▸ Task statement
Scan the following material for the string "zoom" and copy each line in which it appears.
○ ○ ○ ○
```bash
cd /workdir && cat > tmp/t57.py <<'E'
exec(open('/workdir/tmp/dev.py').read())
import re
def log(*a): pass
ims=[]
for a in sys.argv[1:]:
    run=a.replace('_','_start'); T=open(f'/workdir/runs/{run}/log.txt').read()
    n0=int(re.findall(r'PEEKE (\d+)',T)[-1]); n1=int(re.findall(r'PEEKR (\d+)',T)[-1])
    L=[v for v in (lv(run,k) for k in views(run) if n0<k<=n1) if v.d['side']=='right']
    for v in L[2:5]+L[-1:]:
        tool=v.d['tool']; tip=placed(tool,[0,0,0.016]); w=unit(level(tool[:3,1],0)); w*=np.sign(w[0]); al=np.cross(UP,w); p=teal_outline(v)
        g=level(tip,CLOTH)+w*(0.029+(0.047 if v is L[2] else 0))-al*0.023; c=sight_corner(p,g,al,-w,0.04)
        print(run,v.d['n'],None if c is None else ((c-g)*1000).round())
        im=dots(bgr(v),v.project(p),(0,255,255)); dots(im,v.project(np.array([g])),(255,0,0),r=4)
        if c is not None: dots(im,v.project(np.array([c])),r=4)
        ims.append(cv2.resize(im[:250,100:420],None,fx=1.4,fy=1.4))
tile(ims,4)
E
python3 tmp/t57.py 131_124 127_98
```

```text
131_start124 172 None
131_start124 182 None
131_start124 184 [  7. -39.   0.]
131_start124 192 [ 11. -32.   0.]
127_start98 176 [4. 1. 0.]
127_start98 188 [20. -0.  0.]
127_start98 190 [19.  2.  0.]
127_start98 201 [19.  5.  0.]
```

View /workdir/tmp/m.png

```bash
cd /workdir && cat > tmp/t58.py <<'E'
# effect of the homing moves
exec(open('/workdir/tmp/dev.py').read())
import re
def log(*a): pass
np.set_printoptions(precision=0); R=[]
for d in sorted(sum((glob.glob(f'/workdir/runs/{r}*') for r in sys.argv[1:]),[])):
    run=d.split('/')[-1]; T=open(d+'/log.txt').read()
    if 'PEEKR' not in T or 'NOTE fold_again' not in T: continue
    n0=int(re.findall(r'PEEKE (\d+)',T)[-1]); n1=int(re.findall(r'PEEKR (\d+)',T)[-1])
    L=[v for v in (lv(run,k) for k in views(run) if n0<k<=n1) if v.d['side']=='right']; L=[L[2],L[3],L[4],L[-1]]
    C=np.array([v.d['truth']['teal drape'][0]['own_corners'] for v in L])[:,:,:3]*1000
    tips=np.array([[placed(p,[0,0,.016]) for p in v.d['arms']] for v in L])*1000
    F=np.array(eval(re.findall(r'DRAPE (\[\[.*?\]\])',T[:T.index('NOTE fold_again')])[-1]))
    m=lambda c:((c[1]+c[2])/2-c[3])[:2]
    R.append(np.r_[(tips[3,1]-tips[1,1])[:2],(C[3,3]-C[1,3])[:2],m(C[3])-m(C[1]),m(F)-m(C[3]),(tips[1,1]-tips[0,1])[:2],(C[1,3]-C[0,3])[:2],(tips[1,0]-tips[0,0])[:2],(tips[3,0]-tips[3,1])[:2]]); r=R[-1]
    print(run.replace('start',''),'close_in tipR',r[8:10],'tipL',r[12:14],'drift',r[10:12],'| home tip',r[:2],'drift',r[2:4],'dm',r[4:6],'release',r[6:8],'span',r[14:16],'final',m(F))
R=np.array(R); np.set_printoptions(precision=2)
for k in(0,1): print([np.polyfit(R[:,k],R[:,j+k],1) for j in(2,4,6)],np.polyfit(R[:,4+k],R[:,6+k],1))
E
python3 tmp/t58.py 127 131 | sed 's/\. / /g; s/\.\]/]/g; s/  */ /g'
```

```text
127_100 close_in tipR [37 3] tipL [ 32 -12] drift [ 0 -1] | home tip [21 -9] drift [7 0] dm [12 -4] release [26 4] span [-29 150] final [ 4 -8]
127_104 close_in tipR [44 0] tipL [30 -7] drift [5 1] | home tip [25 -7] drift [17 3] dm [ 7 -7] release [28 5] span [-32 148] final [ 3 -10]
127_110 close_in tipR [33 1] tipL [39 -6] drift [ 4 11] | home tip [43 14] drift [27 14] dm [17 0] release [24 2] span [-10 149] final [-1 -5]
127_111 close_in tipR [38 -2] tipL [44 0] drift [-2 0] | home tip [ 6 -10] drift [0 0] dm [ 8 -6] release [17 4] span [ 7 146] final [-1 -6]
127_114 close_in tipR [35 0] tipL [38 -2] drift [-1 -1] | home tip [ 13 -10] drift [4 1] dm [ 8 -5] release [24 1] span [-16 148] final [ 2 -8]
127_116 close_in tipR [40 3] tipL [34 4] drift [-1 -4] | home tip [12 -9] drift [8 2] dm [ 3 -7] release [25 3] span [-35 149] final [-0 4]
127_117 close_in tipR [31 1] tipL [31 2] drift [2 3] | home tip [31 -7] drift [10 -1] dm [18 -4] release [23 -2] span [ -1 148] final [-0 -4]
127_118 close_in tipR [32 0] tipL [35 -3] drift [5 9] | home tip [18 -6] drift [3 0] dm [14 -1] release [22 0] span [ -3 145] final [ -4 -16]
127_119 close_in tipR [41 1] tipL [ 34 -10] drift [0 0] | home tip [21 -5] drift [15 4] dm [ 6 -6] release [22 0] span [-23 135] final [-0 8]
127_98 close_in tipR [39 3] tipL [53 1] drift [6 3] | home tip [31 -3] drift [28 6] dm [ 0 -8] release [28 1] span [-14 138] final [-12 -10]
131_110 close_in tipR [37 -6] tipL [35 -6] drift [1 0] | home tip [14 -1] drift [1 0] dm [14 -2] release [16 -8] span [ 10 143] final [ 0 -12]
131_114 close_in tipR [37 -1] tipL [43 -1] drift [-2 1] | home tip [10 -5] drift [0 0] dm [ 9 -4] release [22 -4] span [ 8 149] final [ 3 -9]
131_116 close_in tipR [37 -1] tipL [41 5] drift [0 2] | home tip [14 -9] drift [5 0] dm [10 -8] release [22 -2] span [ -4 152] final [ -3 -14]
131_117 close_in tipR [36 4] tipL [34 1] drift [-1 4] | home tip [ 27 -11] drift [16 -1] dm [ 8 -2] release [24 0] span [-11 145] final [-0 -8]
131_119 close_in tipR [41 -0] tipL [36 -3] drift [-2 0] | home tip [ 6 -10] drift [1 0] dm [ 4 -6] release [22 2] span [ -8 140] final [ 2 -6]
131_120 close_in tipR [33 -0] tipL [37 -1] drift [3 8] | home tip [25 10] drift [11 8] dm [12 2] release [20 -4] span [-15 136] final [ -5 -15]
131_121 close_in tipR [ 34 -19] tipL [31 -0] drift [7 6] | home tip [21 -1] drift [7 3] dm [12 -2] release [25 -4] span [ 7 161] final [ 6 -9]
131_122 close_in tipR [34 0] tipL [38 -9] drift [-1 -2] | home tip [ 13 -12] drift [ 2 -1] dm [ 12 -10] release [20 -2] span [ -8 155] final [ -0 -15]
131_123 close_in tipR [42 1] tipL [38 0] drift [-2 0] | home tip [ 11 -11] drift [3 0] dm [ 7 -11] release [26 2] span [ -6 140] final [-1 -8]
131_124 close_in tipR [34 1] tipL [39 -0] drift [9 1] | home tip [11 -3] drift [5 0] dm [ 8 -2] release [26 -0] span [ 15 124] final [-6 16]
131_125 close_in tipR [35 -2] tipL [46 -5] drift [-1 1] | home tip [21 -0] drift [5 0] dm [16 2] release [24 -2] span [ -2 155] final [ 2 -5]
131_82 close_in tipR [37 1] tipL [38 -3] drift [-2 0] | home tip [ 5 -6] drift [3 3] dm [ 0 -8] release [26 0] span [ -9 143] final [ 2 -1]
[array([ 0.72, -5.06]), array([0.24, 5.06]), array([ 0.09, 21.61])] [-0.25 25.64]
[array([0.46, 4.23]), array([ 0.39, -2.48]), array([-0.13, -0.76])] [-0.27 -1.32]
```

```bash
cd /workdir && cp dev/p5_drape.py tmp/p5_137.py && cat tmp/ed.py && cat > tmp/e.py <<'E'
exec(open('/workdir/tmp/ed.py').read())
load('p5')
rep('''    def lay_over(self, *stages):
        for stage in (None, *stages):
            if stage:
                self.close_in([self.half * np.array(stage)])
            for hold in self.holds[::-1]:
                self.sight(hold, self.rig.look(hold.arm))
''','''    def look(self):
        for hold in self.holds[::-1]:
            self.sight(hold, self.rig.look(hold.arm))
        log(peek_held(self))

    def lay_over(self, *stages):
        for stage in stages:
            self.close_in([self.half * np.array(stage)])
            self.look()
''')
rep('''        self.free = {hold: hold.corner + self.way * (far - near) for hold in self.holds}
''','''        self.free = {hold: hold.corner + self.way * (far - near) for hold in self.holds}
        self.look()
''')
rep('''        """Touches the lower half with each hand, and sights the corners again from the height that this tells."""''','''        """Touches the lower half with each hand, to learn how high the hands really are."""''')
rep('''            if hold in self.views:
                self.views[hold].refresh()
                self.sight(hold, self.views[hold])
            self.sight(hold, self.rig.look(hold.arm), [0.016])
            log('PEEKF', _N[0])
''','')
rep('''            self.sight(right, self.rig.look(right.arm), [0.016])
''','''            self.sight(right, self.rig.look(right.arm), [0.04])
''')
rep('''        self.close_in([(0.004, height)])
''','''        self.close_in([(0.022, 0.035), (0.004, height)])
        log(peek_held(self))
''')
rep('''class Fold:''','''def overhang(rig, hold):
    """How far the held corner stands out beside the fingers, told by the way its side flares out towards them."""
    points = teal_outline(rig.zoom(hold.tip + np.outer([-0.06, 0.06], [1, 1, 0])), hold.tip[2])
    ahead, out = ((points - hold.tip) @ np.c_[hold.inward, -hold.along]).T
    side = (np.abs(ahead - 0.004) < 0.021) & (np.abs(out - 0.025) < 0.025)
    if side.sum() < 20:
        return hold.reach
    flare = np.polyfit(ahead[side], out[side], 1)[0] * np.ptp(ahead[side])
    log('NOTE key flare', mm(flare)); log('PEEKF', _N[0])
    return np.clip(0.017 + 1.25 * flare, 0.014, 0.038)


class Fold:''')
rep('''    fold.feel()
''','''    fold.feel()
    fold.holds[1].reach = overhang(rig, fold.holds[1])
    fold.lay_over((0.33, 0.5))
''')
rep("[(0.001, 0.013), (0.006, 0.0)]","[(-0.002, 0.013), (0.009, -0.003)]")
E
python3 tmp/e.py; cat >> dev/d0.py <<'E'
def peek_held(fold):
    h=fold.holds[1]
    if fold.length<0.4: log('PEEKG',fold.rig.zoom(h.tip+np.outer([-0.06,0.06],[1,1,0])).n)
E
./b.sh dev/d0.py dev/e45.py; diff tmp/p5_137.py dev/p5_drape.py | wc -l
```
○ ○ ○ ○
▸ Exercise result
    points = teal_outline(rig.zoom(hold.tip + np.outer([-0.06, 0.06], [1, 1, 0])), hold.tip[2])
    if fold.length<0.4: log('PEEKG',fold.rig.zoom(h.tip+np.outer([-0.06,0.06],[1,1,0])).n)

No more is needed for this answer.